Aos 13 anos, “é a idade que nos começamos a desenvolver... menstruamos e é quando as coisas começam a mudar, e nessa altura eu perdi a visão”, diz. “Mas quando algo assim acontece enquanto somos crianças, é mais fácil de suportar e aceitar”.

Acrescenta que algumas pessoas perdem a visão quando já assentaram na vida e que correm o risco de desperdiçar as suas vidas. “Tudo depende da fé de cada pessoa”, diz Veronica.

 

Fé e deficiência

“Nasci numa família católica”. No início, o pai de Veronica, pescador, tinha dificuldade em aceitar a doença e costumava perguntar “poequê eu?”, “porquê a minha filha?”. Ele nunca fez mal a ninguém, explica ela.

A sua mãe, que trabalhava ajudando em lares familiares e congregações, foi mais receptiva no início.

“Nunca pararam de ir à igreja, ou de rezar” e o seu pai passou a aceitar também, porque “eles sabiam que tudo o que acontece tem um propósito”. E quando isto acontece, acrescenta Veronica, e há uma família a ajudar e a sustentar “torna-se muito mais fácil”.
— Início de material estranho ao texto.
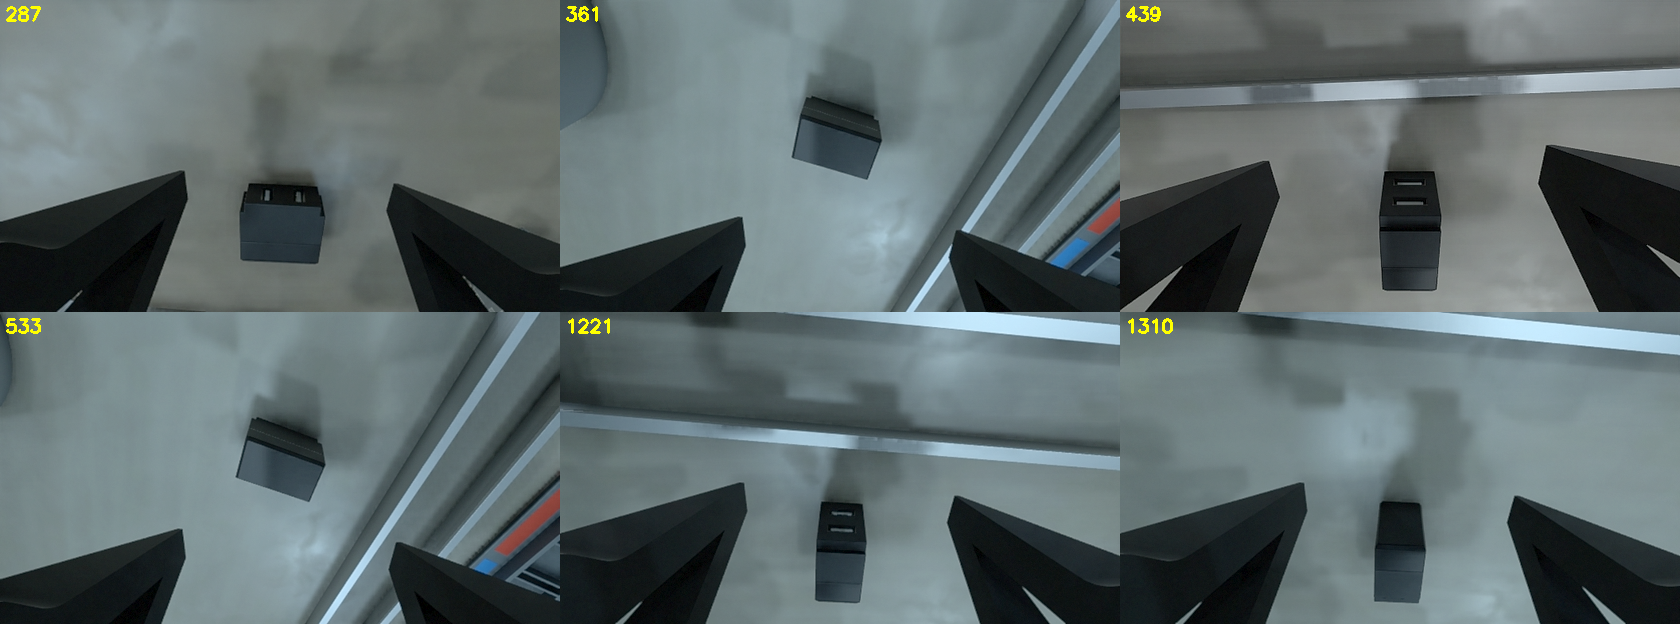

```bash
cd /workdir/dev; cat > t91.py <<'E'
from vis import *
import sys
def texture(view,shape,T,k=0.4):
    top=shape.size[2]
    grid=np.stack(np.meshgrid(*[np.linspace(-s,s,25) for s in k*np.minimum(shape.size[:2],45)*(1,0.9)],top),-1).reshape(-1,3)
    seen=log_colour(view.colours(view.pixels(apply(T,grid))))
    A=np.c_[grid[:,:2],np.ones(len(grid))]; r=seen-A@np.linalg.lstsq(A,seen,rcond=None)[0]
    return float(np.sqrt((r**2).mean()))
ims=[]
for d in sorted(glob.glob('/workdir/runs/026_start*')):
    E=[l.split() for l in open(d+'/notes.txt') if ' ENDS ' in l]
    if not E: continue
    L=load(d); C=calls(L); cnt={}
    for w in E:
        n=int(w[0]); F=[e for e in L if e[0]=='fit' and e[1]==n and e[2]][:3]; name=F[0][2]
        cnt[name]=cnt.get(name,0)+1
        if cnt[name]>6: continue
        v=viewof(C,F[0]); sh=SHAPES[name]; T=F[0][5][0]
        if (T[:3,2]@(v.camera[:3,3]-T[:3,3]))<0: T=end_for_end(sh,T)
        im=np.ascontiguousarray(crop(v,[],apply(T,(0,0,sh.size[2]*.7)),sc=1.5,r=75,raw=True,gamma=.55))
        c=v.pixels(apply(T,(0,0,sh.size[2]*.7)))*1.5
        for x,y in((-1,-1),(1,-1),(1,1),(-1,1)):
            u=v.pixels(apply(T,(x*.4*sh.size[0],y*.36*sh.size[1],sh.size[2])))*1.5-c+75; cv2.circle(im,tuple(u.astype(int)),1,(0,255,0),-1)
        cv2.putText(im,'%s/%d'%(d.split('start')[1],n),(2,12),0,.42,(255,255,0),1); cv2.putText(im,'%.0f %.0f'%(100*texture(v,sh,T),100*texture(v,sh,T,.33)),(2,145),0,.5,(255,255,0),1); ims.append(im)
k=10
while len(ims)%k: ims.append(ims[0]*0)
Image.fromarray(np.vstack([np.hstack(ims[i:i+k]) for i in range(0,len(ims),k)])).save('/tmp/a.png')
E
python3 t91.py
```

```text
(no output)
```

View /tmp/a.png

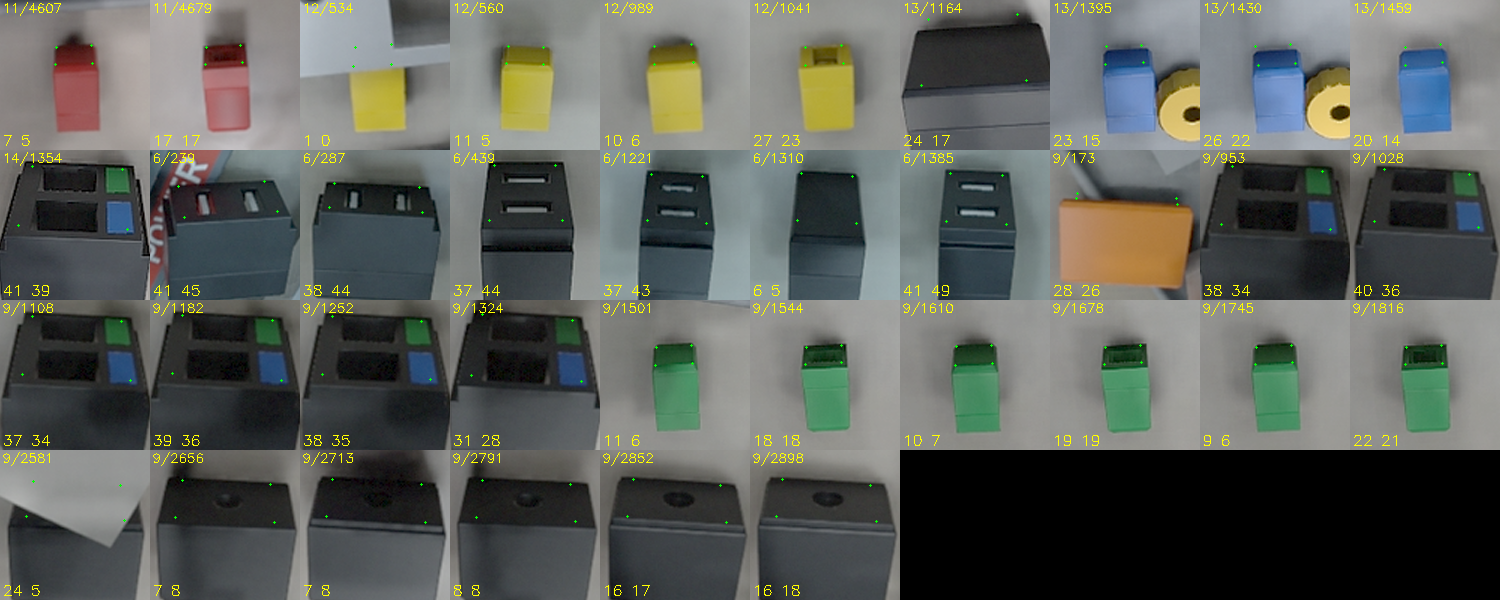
Mas, apesar da ajuda de uma família que a ama, ser cego exige coragem. Agora com 63 anos, a Irmã Veronica diz que foi a coragem que lhe permitiu transformar o que a princípio parecia uma fraqueza numa força e uma virtude.

“Não podes depender dos teus pais para sempre”, diz.

Tudo depende da pessoa com deficiência, sublinha. “A maneira como me apresento é a maneira como me vão aceitar”.

 

Braille, aprender e ensinar

Na altura, a escola para cegos era gratuita no Quénia.

“Aprendi Braille quando tinha 13 anos, no mesmo ano em que contraí a doença que me causou a deficiência visual”.

A Ir. Veronica foi para uma escola para cegos onde, durante sete anos, estudou o mesmo currículo que todos os outros alunos do Quénia estudaram.

“Embora eu tenha estudado em Braille, o exame é o mesmo para todos”, adianta. Os alunos tiveram que escrever as suas respostas através de um teclado, assim como todos os outros.

Entre terminar a escola e tornar-se freira aos 23 anos, a Ir. Veronica sentiu o chamamento para ensinar inglês e Swahili, a língua nacional do Quénia, a crianças com deficiência visual.

“E às vezes até matemática”, acrescenta, com o riso de quem talvez não seja muito boa na disciplina.

 

Um desafio como outro

A Irmã Veronica nunca perde o tom alegre da sua voz, falando com força e determinação.

“Não tenho vergonha de falar de mim! Isto faz parte da vida! Esta situação é normal. Os desafios estão por toda parte... devemos aprender a lidar com os desafios, e não permitir que eles lidem connosco. Quando Deus diminui um sentido, os outros aumentam. Onde a minha visão não chega, posso usar a minha imaginação e sensibilidade... e bom senso. Depende do dom de cada um”, afirma.

É por isso que, diz, “não há diferença entre mim e ti”.

 

Viajar

A Ir. Veronica também adora viajar.

“Tenho problemas para atravessar a rua”, admite, mas com ajuda para apanhar o autocarro certo e mudar para o próximo correto, pode “ir a qualquer lugar”.

Costumava viajar para uma província diferente, durante a noite, para ir à escola, e fazia isso sozinha.

“Sejam confiantes. Nem tanto ao ponto de dizer que conseguem fazer tudo e que não precisam de ajuda. Mas, antes de pedir ajuda, experimentem. Se outros conseguem, vocês podem pelo menos tentar”, sugere.

 

Carregar a Cruz

A Irmã nunca “viu” os seus dois irmãos e a sua irmã. Nasceram depois de ter perdido a maior parte da visão.

A princípio, a religiosa diz que se perguntou por que é que eles podiam ver e ela não. Mais tarde, porém, começou a entender que deveria apreciar que “cada uma das pessoas com deficiência visual tem um pedaço da Cruz de Deus”.

Com isso em mente, “é melhor apreciá-lo e viver feliz”.

Cada dia é um presente, conclui, afirmando que conseguiu a sua “independência”.

Artigo de Francesca Merlo, publicado no Vatican News a 4 de Janeiro de 2022.